Abstract
Over the last three decades, colloidal silica has been investigated and more recently adopted as a low viscosity grouting technology (e.g. for grouting rock fractures within geological disposal facilities nuclear waste). The potential of colloidal silica as a favourable grouting material exists due to: its initial low viscosity; its low hydraulic conductivity after gelling (of the order of 10−7cm/s); the very low injection pressures required; its controllable set/gel times (from minutes to several days); the fact it is environmentally inert; its small particle size (less than hundreds of nanometres) and its cost-effectiveness. Despite the documented success of colloidal silica based grouts for hydraulic barrier formation, research has not translated into widespread industrial use. A key factor in this limited commercial uptake is the lack of a predictive model for grout gelling which controls grout penetration: whilst data are available to underpin design of a grouting campaign in laboratory conditions, little research has been done to underpin applications in natural environments. Here we develop and validate an analytical model of colloidal silica gelling in groundwaters with varying pH and background electrolyte concentrations. This paper presents an analytical model that accounts for changes in pH, electrolyte concentration, cation valency and molar mass, silica particle size and silica concentration giving predictive capability without the need for site-specific calibration. The model is validated against experimental observations for gel times of 32–766min, the model accurately predicts the log(gel time) with an average error of 4% which corresponds to an R2 value of 0.96.The model is then applied to a hypothetical case study to demonstrate its use in grout design, based on published in-situ groundwater data from the Olkiluoto area of Finland. The model successfully predicts the required accelerator concentration to achieve a grout gel time of approximately 50min, taking into account the cations already present within the synthetic groundwater.
Highlights
Over the last three decades, colloidal silica has been investigated and more recently adopted as a low viscosity grouting technology
The potential for colloidal silica to be deployed as a low pH grout within nuclear waste repositories in crystalline rock has been investigated by the Chalmers University of Technology (Axelsson, 2006; Funehag and Fransson, 2006; Funehag and Gustafson, 2008; Butrón et al, 2009)
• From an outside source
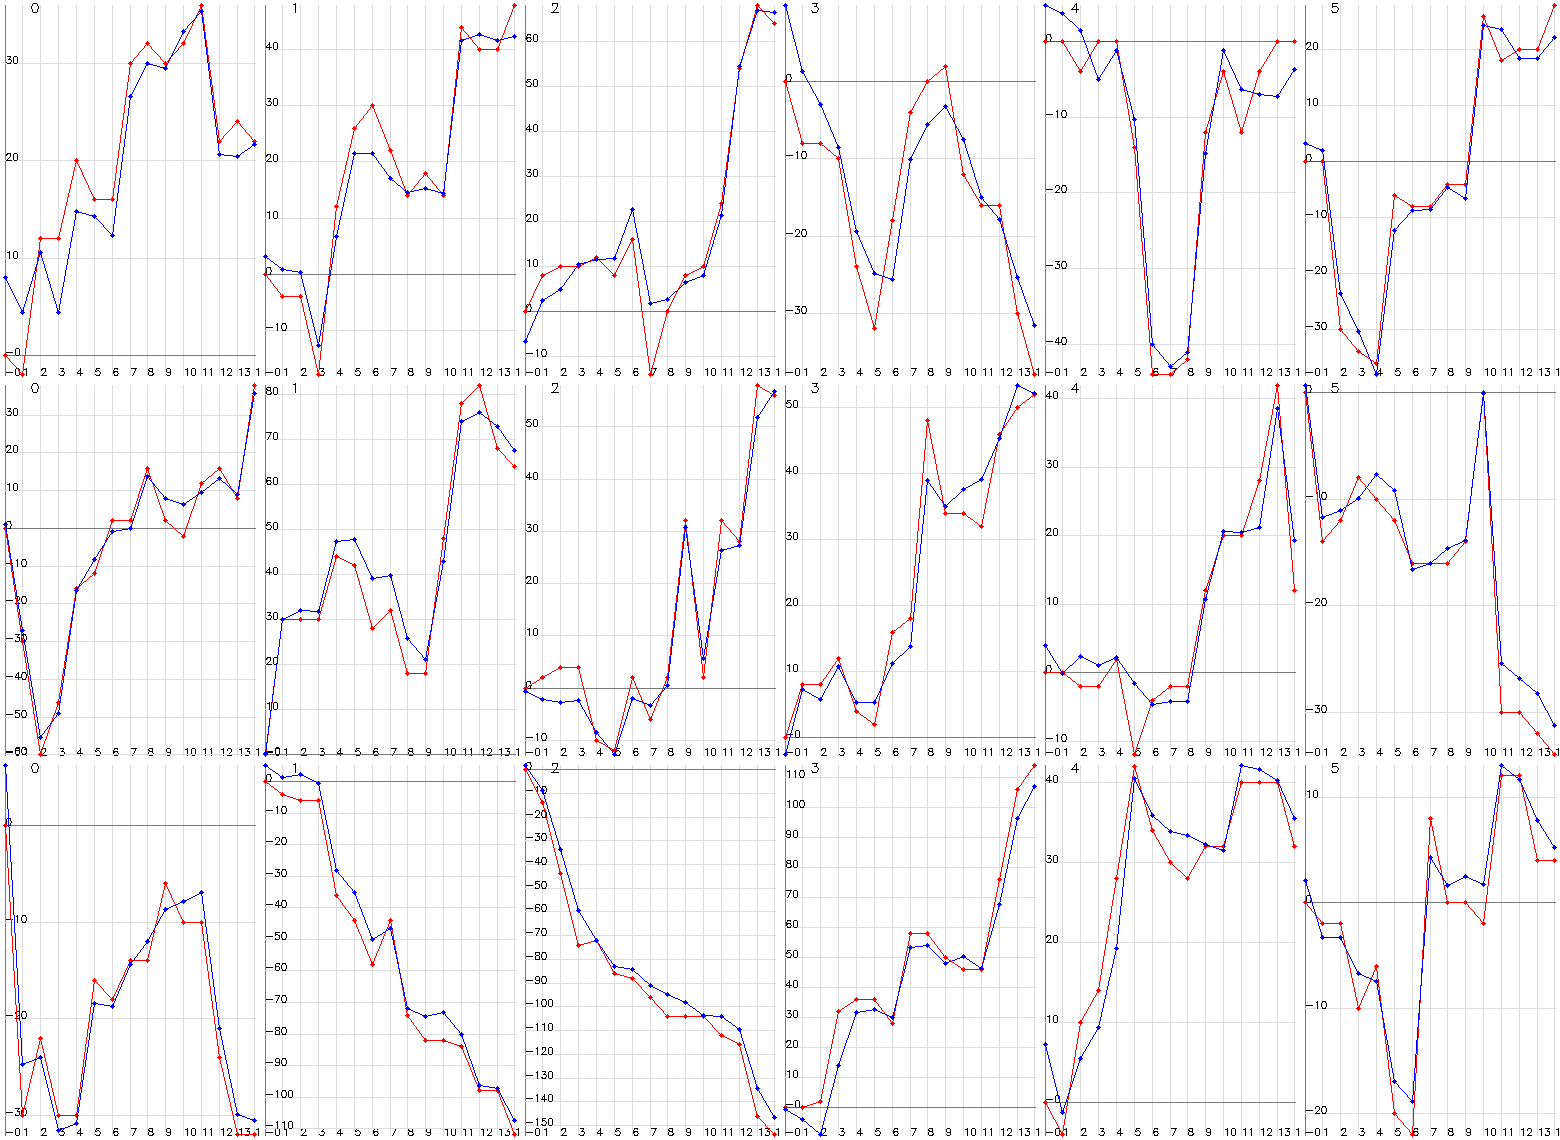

This paper presents an electrochemically inferred model that (i) is able to predict the gelation time and the change in viscosity for a given pH, electrolyte, silica particle size and silica concentration, and (ii) forms a useful tool for the design of grout mixes using colloidal silica that accounts for in situ groundwater conditions
Summary
With increasing use of underground space, and redevelopment of subsurface infrastructure, comes the requirement for adequate groundwater control. The model presented could be used by grouting contractors to design their own mix of the components to achieve their desired gel time, for example reducing the colloidal silica content in order to increase the gel time and achieve greater penetration. This would greatly extend the engineering applications in which colloidal silica could be deployed. This paper presents an electrochemically inferred model that (i) is able to predict the gelation time and the change in viscosity for a given pH, electrolyte, silica particle size and silica concentration, and (ii) forms a useful tool for the design of grout mixes using colloidal silica that accounts for in situ groundwater conditions. The model is applied to demonstrate grout design using published in-situ groundwater data from the Olkiluoto area of Finland (Ollila, 1999)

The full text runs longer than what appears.